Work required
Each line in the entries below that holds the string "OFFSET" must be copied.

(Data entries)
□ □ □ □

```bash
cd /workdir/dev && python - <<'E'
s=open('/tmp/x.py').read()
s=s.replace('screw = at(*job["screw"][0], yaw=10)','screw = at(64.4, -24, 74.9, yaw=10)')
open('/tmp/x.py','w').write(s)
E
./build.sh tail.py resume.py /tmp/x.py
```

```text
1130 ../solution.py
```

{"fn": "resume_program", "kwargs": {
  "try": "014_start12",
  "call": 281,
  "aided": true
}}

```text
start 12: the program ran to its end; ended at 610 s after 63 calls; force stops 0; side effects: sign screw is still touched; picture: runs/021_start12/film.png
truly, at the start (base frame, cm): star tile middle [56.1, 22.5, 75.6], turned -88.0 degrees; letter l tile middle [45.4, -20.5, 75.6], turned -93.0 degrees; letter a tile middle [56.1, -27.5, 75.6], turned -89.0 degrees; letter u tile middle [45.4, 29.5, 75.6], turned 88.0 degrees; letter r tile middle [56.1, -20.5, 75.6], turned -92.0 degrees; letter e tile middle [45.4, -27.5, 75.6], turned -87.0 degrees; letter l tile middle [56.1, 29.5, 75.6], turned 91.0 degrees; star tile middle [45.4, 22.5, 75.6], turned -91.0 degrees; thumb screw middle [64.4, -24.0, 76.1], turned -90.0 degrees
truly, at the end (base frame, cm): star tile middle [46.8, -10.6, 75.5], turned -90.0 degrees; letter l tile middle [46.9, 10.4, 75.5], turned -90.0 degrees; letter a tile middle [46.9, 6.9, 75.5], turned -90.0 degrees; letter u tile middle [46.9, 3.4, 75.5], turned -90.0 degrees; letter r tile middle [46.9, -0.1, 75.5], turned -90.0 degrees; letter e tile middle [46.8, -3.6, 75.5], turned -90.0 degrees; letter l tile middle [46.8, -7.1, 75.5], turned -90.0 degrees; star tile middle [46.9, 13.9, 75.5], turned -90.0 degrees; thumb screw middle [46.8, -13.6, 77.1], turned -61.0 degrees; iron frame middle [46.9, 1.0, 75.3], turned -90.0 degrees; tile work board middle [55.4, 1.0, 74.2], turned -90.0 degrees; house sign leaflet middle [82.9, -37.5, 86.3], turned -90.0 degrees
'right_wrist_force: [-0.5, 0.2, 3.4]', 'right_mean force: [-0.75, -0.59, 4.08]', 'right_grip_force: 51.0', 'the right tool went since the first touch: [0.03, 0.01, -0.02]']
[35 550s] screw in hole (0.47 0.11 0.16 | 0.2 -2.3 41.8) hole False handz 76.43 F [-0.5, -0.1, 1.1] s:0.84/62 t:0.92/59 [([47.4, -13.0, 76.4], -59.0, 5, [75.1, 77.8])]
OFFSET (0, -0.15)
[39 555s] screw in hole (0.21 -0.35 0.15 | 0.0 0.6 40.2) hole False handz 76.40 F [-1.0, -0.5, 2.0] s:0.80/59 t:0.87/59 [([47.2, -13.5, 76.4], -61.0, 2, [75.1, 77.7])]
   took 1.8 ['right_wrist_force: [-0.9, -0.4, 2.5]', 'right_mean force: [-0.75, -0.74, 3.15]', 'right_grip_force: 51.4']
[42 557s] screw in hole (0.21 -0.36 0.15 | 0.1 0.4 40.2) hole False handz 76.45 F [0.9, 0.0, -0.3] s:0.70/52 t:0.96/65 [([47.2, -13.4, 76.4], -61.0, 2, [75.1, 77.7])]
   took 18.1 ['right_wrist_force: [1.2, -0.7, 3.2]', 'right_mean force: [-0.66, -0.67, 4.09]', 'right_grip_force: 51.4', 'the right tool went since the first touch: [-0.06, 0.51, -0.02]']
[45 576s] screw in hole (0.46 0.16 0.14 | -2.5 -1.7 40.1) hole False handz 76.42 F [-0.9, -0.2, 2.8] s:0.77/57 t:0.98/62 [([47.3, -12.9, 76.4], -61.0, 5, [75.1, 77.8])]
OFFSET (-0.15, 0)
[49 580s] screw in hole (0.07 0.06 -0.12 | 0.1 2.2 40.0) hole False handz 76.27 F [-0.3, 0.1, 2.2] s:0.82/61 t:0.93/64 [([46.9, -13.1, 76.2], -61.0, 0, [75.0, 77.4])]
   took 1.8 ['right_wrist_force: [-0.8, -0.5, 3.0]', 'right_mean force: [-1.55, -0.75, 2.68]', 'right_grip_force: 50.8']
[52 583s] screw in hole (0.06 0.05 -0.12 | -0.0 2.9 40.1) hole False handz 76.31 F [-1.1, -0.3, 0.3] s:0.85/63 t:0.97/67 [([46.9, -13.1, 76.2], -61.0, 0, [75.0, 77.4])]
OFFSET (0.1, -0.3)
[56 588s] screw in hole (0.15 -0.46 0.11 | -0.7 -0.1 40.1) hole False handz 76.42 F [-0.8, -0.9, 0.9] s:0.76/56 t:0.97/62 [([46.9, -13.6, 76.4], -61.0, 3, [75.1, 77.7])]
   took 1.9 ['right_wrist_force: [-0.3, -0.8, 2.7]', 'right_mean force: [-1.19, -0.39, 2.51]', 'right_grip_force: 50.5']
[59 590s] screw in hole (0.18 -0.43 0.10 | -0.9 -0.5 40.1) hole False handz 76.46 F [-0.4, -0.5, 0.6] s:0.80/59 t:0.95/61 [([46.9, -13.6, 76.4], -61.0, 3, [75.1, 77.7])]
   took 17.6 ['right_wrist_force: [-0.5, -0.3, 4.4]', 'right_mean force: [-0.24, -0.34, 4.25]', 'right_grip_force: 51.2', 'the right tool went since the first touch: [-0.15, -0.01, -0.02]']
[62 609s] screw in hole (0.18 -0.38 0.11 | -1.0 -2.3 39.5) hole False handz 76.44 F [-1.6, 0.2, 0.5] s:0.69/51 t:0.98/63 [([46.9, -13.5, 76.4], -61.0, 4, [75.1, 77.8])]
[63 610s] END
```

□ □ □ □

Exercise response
OFFSET (0, -0.15)
OFFSET (-0.15, 0)
OFFSET (0.1, -0.3)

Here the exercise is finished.